Valley News – Will your phone contact list be ready when the 603 area code becomes mandatory?

By the end of the month, an unpleasant surprise will lurk in some phone calls, as New Hampshire ends 74 years of contact with people in the state without using the 603 area code.

“People need to be aware instead of being caught off guard,” said Mark Doyle, director of the New Hampshire Department of Safety’s emergency services and communications division. Otherwise, he said, they’ll hear that dreaded recording: “Your call cannot be completed as dialed.”

As you may already know, thanks to a warning from your telephone company, on October 28 the state will begin “10-digit dialing,” in which area code 603 must be used in front of all numbers. While not mandatory until next July, there’s no easy way to tell which calls need the area code and which don’t.

So, for all intents and purposes, October 24 will be the first time since 1947, when area codes were created, that seven digits won’t be enough.

The change comes due to the rollout of ‘988’ as the new national suicide hotline in July 2022. Like other three-digit emergency numbers, this will make it easier for people to ask for ugly.

Before the number can go into effect, however, something must be done about existing phone numbers that start with 988; otherwise, the dial-up telephone network will be confused. In New Hampshire, that includes hundreds of phone numbers in Portsmouth – hence the need to start every call with 603.
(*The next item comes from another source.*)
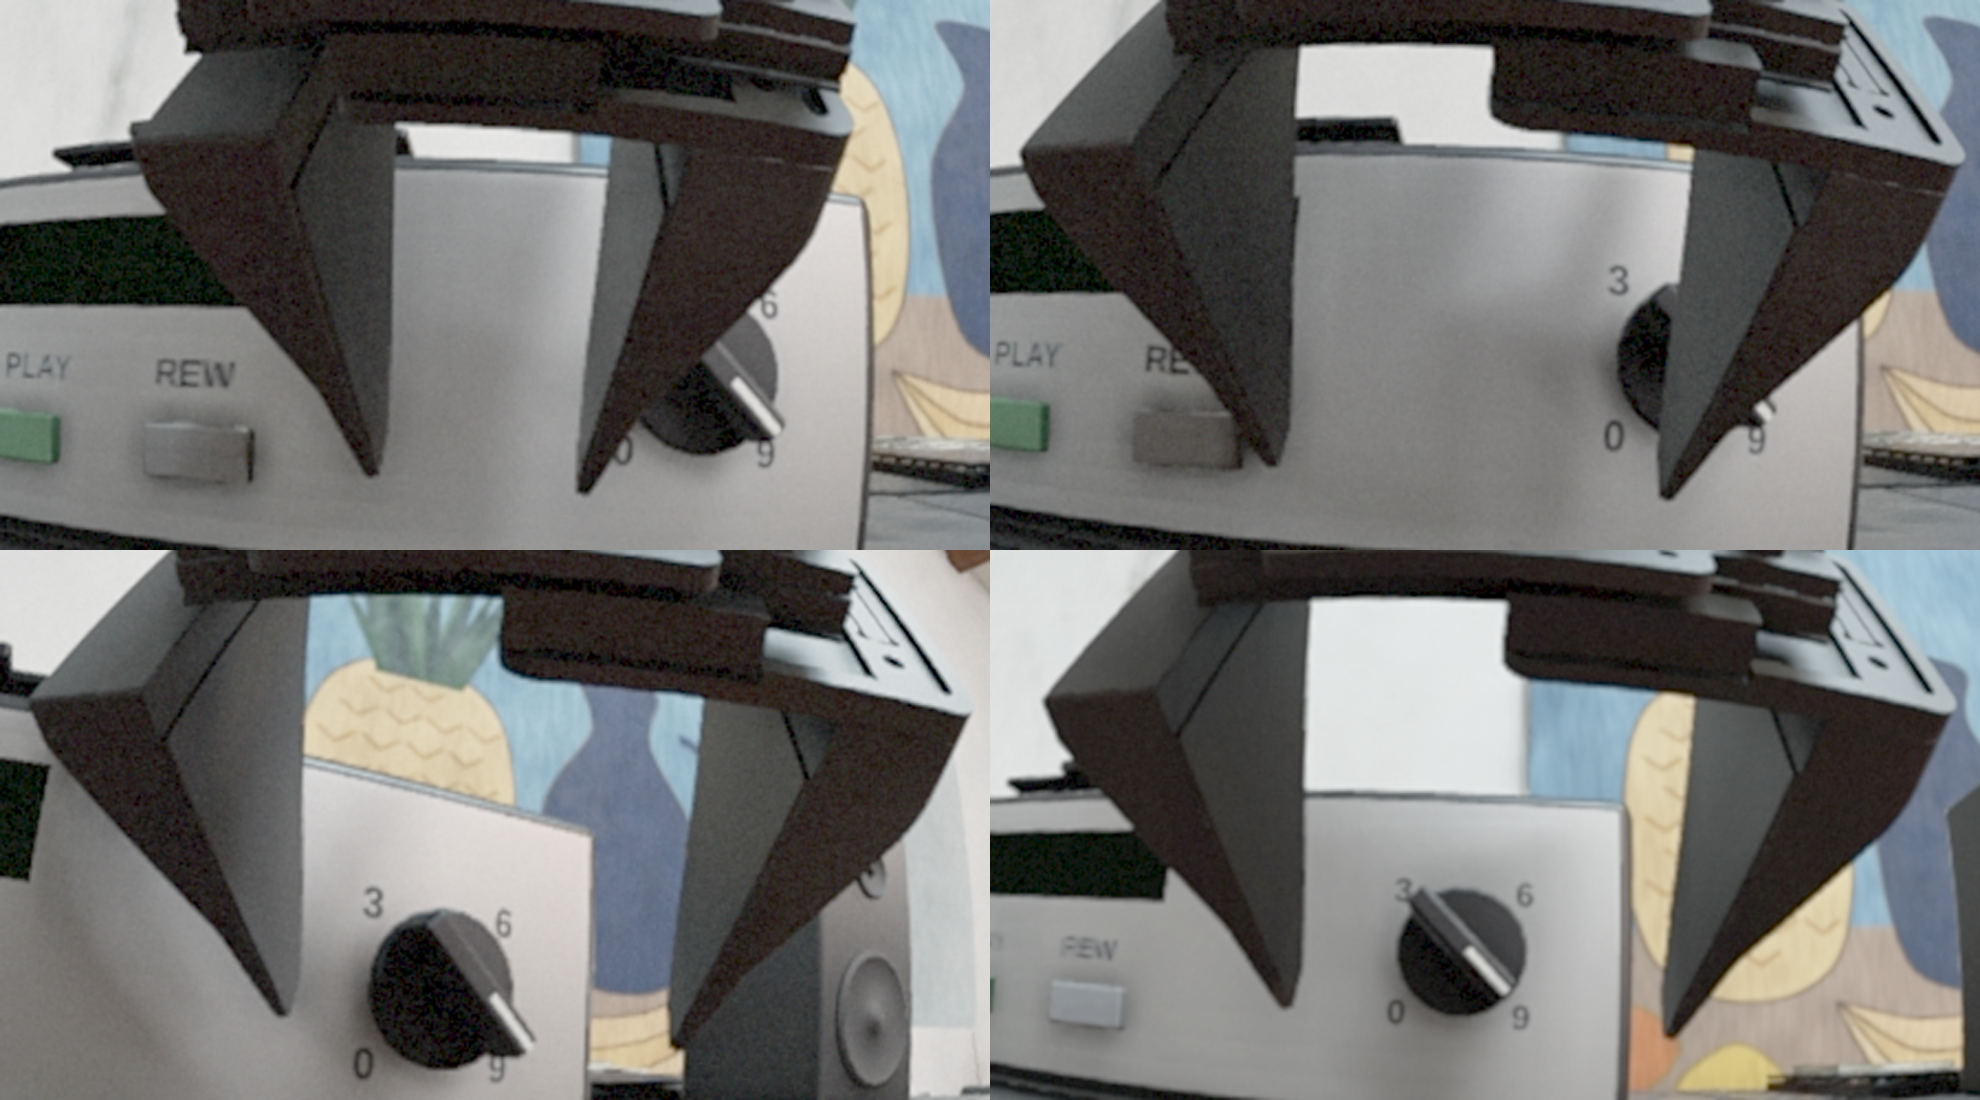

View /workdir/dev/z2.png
Ten-digit dialing is also coming to other states that have a single area code, including Vermont, where the city of Troy has 988 as its central. It doesn’t come to Maine, though, because that state has never used 988 as a prefix for a number. Massachusetts, with several area codes, already has 10-digit dialing in most places, which will not change.

The area code requirement will be an annoyance for those of us who forget it when calling or haven’t checked the ‘contacts’ list on their phone and made sure 603 proceeds to all New Hampshire numbers. This is much more of an issue for businesses or organizations with equipment that makes calls based on a database of numbers.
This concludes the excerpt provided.